The NJT line to Andover on the former DL&W Lackawanna Cutoff might fit.

Between environmental concerns/issues (bat mating season limits work on a tunnel to name one), lawsuits and general incompetence/mismanagement it is taking forever. They continue to work but at a snail's pace (and that's being generous).

Not really sure how long it has been going on but it seems like a decade.

The whole sad story is in this 343-page topic viewtopic.php?f=69&t=1580
 #1445560  by b&m 1566
 
And the joint venture between the B&M and NH that was built but never used (the name escapes me) some of which was turned into the Mass Pike.
 #1445673  by gokeefe
 
Suffice it to say ... its seems as if some extra rails and ties being laid (for the moment in vain) is not a world ending state of affairs. I too wish it was being used right now but I also acknowledge that it seems "unlikely" at the moment. A few years ago "improbable" would have been a better description and a decade ago "impossible" would have seemed more than fair.

Poland Spring is far more interested in rail shipping now than they ever have been and if any customer is ever going to see this line reactivated I'm pretty sure they are "the one". The pellet mill would have been nice but Poland Spring has far more volume to offer.
 #1445713  by F-line to Dudley via Park
 
No, there isn't enough volume in the world to pay back that cost. Start applying some common-sense cost/benefit numbers to this wishful thinking. There's a ceiling for how much revenue PS can feasibly move through carloads out of Fryeburg, and that ceiling--while impressive as a potential new sign-on--is still considerably less than Maine's largest single freight customers at the paper mills. So let's dispense with the notion that that a for-profit company is going to cherish rail so much that it's willing to take multi-decade losses on amortizing the costs of restoring 45 miles of track. Minimally operable 263K-or-less Class 1 track won't cut it. You can't do a round-trip from Portland in a single crew shift at sub- 10 MPH, unlike the mills there's not going to be enough yard space in Fryeburg to shuffle carloads between multi-day round trips, and you need 286K weights for running boxcars or containers packed to the gills with liquid. So forget about any of the lowball rehab estimates from the '07 Mountain Div. Study being re-projected to 2019 dollars. Almost none of the existing hardware--85 lb. rail, ties, crossing surfaces--is going to be reusable when a weight uprate is required, and about 20 bridges are going to need some form of light to heavy upgrades. Even if you try to thread the needle at tippy-top Class 1, for keeping tolerable speeds every crossing will need active protection and the portions of ROW that have rail-with-trail alongside are going to need security fencing. But really, it's hard to see such severe service compromises pointing to paydirt in starting the restoration...so it just doesn't happen unless you spring for Class 2 track right away.
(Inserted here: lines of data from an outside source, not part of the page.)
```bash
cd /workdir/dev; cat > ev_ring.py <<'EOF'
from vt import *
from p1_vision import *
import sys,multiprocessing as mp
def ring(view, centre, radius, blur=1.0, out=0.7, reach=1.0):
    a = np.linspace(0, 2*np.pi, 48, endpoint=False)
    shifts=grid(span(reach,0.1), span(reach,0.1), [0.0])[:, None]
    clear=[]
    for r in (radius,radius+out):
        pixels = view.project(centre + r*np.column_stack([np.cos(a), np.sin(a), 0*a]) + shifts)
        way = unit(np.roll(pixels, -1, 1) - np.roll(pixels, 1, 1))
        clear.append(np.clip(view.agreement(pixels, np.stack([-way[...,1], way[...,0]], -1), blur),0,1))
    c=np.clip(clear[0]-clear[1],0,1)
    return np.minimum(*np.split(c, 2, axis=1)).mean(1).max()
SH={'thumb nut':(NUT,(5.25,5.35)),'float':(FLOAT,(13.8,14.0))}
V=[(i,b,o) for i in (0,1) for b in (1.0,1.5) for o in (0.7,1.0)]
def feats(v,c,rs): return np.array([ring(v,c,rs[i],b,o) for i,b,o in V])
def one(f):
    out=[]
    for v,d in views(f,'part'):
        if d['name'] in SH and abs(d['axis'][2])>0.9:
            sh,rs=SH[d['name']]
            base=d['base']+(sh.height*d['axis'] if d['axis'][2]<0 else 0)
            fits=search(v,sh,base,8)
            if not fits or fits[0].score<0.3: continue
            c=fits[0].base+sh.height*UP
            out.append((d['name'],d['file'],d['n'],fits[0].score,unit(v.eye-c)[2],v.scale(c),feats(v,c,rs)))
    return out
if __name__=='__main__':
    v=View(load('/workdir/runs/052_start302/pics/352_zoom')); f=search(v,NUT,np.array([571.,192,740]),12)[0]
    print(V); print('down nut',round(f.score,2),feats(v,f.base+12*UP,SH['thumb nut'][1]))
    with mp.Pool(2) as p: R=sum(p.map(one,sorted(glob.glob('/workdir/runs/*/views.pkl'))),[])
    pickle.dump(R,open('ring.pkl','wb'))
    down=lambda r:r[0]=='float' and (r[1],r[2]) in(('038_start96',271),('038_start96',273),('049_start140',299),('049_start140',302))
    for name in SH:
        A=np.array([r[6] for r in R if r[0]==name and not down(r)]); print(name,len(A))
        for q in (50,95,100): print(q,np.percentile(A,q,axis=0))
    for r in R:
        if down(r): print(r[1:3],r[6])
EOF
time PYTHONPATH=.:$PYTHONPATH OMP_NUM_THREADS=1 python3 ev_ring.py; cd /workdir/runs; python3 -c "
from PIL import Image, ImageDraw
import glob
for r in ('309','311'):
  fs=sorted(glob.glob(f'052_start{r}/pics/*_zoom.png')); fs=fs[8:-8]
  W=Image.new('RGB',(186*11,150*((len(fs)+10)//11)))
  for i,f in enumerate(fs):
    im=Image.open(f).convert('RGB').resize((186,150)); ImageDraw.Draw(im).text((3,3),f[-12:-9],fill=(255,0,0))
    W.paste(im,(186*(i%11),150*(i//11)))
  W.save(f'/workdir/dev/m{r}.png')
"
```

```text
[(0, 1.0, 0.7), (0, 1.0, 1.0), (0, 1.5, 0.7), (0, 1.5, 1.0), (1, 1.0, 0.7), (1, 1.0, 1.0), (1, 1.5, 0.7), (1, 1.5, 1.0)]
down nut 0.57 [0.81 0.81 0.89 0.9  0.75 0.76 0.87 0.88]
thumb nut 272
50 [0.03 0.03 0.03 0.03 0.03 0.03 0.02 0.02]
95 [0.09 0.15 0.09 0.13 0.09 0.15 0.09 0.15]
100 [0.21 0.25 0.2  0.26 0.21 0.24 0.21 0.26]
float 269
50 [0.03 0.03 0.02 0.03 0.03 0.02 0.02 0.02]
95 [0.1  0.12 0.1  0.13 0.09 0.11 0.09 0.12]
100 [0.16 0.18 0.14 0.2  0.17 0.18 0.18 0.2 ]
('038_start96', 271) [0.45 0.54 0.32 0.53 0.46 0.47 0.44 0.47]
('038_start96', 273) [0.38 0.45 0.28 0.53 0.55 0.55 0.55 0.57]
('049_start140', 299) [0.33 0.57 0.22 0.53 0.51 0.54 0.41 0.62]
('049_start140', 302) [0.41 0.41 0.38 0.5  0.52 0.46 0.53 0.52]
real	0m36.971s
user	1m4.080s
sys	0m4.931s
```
You're now spending a cool $2M per mile with all the structures that need to be upgraded to give PS any sort of throughput it can grow with, and sailing north of $90M with any unforeseen cost overruns pushing it into 9 figures. Can you honestly count revenue from PS that's going to amortize such an extreme up-front investment? Don't say "you never know..."; plot it out. How many years of carload revenues would it take to pay off that investment? Where does that money converge on the plot? And then wrack your brains for comparisons with any other for-profit customers of similar carload size and whether they've found that cost/benefit threshold worth going for.


PS is big...but they're nowhere near that big at any one location to float this. It's not wishful thinking; it's stark, hard math.
 #1445801  by gokeefe
 
F-line,

To the best of my knowledge ... Including some in person ... The rail is 112# or better ... Could be less in some parts but I have yet to see it.

Also the corridor is owned by MaineDOT, Poland Spring would not be paying for the improvements.

I think you've got a much better case to make for the idea that the necessary crossing improvements will be too expensive than any other factor.